Pencak silat memiliki nama yang berbeda-beda di berbagai tempat Contohnya Silek dan Gayuang (Sumatera Barat), Maempok dan Penca (Jawa Barat), Pencak (Jawa Tengah, DIY, dan Jawa Timur), dan lain-lainnya. Pencak silat adalah salah satu jenis bela diri tradisional yang berkembang di Indonesia, secara etimologi bahasa pencak silat terdiri dari pencak yang berarti permainan (keahlian) dengan cara mengelak, menyerang, dan silat memiliki arti kepandaian bekelahi. Jadi secara umum pencak silat merupakan sebuah metode bela diri atau memepertahankan diri dari bahaya yang dapat mengancam keselamatan dan kelangsungan hidupnya dengan cara menangkis, menyerang dan membela diri. Pencak silat sendiri terus berkembang hingga terdapat upaya untuk membuat sebuah organisasi untuk membawahinya, upaya ini terus berlanjut sampai tahun 1948 yang berhasil membentuk organisasi Ikatan Pencak Seluruh Indonesia (IPSI) (Kriswanto, 2015).

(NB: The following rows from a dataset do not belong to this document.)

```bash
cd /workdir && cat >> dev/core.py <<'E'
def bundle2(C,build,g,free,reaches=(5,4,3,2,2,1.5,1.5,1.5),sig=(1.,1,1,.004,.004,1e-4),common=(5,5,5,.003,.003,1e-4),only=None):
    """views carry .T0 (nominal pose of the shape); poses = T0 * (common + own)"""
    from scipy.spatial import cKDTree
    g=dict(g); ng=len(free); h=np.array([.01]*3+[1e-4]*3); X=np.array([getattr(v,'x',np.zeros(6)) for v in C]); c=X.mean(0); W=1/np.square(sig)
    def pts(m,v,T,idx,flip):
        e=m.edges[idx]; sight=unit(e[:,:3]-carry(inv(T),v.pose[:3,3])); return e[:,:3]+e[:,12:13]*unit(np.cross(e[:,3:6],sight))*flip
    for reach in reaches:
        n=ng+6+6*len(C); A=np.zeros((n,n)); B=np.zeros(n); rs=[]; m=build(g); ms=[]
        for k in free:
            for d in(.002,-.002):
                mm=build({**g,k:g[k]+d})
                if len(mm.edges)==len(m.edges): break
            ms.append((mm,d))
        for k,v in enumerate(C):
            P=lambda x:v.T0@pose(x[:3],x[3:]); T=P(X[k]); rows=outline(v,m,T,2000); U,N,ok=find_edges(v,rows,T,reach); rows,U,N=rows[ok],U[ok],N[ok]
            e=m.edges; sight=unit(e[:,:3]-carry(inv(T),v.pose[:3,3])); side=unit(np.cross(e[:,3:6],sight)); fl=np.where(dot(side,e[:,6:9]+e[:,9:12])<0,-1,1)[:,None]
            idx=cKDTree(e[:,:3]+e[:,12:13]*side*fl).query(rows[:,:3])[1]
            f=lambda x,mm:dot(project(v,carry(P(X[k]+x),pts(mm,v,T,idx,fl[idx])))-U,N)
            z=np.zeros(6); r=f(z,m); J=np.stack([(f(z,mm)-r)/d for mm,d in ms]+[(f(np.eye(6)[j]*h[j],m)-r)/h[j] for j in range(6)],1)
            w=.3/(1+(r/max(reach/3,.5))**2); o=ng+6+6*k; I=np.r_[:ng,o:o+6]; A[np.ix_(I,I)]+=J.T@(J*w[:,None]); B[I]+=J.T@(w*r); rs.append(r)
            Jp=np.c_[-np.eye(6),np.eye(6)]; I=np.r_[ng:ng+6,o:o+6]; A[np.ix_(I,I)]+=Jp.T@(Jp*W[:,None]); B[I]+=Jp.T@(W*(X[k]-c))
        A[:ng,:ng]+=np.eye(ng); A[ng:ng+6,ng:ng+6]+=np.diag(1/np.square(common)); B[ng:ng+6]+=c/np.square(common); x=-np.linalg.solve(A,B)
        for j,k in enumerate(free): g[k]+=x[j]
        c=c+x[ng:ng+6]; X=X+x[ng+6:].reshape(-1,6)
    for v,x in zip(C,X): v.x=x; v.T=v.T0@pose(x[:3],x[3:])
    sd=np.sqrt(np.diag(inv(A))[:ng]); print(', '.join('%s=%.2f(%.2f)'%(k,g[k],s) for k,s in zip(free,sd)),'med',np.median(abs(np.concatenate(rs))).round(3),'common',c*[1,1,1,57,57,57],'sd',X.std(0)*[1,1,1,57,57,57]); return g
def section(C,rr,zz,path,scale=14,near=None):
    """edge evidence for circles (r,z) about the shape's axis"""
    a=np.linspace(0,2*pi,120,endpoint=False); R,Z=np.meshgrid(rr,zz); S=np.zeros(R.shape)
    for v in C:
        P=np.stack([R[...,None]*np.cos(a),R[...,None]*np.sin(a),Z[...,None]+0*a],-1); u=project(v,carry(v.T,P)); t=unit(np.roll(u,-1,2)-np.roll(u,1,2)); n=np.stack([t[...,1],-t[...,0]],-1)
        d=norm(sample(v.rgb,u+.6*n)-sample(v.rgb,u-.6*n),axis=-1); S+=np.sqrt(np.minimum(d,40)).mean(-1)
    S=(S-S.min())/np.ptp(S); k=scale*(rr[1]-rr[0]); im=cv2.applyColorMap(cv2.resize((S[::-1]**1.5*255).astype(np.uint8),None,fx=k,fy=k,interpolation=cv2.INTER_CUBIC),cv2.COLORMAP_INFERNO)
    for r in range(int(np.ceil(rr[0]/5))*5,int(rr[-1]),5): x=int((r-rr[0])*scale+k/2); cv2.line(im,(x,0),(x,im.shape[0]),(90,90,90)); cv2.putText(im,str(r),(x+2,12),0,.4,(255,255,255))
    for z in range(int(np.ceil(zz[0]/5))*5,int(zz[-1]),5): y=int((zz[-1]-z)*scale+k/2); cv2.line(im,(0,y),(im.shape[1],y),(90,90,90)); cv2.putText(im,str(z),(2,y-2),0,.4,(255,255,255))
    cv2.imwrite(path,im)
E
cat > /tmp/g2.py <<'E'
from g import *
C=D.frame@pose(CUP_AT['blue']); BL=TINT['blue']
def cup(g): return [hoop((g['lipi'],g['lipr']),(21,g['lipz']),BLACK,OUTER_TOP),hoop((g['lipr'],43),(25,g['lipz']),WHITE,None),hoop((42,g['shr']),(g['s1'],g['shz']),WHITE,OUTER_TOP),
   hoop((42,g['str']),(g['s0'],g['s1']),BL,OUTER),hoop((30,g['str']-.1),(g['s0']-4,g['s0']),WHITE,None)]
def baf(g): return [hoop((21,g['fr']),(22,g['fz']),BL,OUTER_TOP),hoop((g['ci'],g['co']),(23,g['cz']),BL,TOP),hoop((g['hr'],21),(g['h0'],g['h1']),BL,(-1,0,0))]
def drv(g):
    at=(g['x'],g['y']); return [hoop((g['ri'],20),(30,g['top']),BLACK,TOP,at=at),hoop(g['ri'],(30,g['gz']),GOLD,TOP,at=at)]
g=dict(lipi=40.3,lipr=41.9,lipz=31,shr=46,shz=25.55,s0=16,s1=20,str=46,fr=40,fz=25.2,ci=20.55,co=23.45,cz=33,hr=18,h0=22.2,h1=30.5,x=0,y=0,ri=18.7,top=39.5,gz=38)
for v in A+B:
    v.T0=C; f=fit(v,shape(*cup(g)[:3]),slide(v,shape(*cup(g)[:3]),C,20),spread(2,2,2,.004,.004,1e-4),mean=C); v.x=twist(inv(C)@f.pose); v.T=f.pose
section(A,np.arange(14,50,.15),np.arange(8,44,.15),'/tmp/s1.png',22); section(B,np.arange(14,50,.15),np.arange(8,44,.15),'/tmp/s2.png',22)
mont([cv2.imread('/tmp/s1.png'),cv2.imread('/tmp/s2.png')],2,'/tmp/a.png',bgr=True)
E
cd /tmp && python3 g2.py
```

Dewasa ini pencak silat telah menjadi seni bela diri yang diperhitungkan, hal tersebut terbukti dengan dipertandingkanya pencak silat dalam Asian Games dan Sea Games. Pertumbuhan pesat pencak silat ini tidak lepas dari pelestarian yang dilakukan oleh masyarakat. Kebudayaan dan masyarakat memiliki hubungan yang erat, tidak ada kebudayaan tanpa masyarakat dan sebaliknya tidak ada masyarakat yang tidak berkebudayaan (Soekanto dan Sulistyowati, 2014). Madiun adalah tempat perguruan silat tumbuh subur, terhitung ada 14 perguruan silat resmi yang telah di akui di Madiun. Adanya banyak aliran pencak silat ini adalah dikarenakan di tiap perguruan silat memiliki ke unikan dan falsafah ajaran masing-masing. Tentu tiap tempat memiliki karakter yang berbeda dengan yang lain dan tentu saja hal ini berpengaruh terhadap bagaiman falsafah ajaran pencak silat terbentuk

Salah satu perguruan silat yang berkembang di kota Madiun adalah organisasi silat yang bernama Keluarga Persilatan Ki Ageng Pandan Alas atau yang biasa disebut Pandan Alas. Tentu tiap perguruan silat memiliki falsafah ajaran yang berbeda-beda, begitu pula dengan Pandan Alas . Di dalam perguruan Pandan Alas tidak mencetak atlet, karena ilmu bela diri yang dipelajari bukan digunakan untuk bertarung, bukan untuk menyakiti orang lain, tetapi untuk membela diri apabila keadaan diri kita dalam keadaan terjepit atau teraniaya. Disini juga tidak ada istilah pendekar, karena pada dasarnya pendekar adalah orang yang suka berkelahi. Hal lain yang menarik dari Pandan Alas adalah jarang ditemunya tugu penanda Pandan Alas itu sendiri, jika banyak perguruan silat membangun tugu/penanda di jalan masuk sebuh desa untuk menandakan keberadaanya tidak begitu dengan Pandan Alas, perguruan Pandan Alas memilih untuk tetap rendah diri dengan tidak membuat penanda wilayah, hal itu selaras dengan falsafah yang di ajarkan dalam Pandan Alas dan menegaskan dirinya bukan sebagai perguruan bela diri yang agresif. Untuk tahu mengenai ajaran Pandan Alas lebih jauh maka penelusurannya dapat dimulai dari memahami lambang Pandan Alas itu sendiri. Penelusuran dalam artikel ini akan dilakukan dengan menganalisa ikon-ikon dalam lambang Pandan Alas.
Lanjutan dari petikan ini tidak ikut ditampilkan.